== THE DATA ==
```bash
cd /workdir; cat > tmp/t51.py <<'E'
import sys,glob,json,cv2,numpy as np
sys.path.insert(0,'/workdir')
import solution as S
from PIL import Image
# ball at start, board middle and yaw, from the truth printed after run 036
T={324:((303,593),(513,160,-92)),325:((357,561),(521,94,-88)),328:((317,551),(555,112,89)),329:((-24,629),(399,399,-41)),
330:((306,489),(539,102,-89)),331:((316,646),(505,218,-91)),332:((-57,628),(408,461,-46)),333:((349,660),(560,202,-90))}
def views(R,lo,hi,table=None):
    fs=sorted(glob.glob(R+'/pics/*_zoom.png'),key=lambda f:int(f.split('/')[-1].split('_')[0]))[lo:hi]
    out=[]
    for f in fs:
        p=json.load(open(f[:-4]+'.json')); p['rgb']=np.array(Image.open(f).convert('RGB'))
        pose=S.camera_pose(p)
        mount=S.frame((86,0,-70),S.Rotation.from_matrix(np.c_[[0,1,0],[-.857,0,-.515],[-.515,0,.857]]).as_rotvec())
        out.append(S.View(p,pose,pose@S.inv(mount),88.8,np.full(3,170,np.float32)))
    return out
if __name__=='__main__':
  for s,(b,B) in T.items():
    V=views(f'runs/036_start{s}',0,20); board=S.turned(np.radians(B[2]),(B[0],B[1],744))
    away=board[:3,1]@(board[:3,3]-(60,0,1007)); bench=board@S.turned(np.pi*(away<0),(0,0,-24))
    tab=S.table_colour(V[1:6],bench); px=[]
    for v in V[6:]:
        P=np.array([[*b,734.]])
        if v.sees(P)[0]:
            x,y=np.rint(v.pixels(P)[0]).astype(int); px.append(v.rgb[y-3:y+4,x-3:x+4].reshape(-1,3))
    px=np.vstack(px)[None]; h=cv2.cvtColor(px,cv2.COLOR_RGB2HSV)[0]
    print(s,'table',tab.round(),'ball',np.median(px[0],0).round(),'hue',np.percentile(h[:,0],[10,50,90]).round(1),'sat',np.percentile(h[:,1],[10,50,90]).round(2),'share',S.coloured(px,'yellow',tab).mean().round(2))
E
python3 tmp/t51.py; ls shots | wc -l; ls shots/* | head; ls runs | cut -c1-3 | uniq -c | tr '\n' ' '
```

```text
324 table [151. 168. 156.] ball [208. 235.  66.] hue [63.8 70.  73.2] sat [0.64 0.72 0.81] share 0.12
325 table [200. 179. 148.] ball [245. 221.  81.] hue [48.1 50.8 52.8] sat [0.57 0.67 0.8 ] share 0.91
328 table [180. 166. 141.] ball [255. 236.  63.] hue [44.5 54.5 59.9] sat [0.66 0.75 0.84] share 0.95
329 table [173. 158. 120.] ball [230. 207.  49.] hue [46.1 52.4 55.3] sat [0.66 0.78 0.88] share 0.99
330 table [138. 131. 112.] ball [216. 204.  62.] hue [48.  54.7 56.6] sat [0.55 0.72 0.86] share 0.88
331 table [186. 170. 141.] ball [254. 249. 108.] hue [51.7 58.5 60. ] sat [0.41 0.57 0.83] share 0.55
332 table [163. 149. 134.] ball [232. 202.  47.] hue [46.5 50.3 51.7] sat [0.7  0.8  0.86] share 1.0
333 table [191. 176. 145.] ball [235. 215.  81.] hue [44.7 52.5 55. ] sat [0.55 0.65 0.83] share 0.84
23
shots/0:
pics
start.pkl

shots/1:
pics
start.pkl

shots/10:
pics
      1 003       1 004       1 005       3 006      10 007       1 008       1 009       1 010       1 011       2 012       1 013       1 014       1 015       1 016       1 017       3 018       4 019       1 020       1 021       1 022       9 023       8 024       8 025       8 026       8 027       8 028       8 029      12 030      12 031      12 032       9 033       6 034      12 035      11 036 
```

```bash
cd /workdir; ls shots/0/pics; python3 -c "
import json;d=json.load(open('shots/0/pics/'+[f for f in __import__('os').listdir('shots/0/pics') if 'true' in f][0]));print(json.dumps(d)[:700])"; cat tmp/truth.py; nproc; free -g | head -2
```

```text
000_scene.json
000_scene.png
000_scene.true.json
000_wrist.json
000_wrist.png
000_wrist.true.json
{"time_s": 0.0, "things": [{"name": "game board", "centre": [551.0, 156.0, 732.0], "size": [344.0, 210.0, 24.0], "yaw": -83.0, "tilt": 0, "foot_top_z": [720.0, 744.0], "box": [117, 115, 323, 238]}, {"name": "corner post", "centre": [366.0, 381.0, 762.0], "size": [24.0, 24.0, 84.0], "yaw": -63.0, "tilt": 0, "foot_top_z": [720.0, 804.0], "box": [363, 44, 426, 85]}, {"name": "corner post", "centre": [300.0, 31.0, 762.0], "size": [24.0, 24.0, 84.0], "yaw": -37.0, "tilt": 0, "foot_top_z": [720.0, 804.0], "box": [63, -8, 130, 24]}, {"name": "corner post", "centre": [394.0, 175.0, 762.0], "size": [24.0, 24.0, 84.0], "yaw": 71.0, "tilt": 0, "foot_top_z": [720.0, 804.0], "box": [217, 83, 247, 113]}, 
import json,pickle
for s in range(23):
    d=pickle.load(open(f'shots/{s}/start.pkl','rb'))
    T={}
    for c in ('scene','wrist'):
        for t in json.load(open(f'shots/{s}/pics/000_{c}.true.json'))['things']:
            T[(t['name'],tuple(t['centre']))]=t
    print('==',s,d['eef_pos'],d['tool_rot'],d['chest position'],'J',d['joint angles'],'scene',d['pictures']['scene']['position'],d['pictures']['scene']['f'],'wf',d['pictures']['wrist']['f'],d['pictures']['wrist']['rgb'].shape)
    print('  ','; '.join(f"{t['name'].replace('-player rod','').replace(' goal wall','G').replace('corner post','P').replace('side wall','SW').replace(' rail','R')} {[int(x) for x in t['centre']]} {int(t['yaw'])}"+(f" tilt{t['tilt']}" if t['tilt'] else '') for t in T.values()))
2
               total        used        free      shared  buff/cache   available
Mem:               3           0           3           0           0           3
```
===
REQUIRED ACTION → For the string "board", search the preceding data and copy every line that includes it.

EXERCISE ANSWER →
# ball at start, board middle and yaw, from the truth printed after run 036
    V=views(f'runs/036_start{s}',0,20); board=S.turned(np.radians(B[2]),(B[0],B[1],744))
    away=board[:3,1]@(board[:3,3]-(60,0,1007)); bench=board@S.turned(np.pi*(away<0),(0,0,-24))
{"time_s": 0.0, "things": [{"name": "game board", "centre": [551.0, 156.0, 732.0], "size": [344.0, 210.0, 24.0], "yaw": -83.0, "tilt": 0, "foot_top_z": [720.0, 744.0], "box": [117, 115, 323, 238]}, {"name": "corner post", "centre": [366.0, 381.0, 762.0], "size": [24.0, 24.0, 84.0], "yaw": -63.0, "tilt": 0, "foot_top_z": [720.0, 804.0], "box": [363, 44, 426, 85]}, {"name": "corner post", "centre": [300.0, 31.0, 762.0], "size": [24.0, 24.0, 84.0], "yaw": -37.0, "tilt": 0, "foot_top_z": [720.0, 804.0], "box": [63, -8, 130, 24]}, {"name": "corner post", "centre": [394.0, 175.0, 762.0], "size": [24.0, 24.0, 84.0], "yaw": 71.0, "tilt": 0, "foot_top_z": [720.0, 804.0], "box": [217, 83, 247, 113]}, 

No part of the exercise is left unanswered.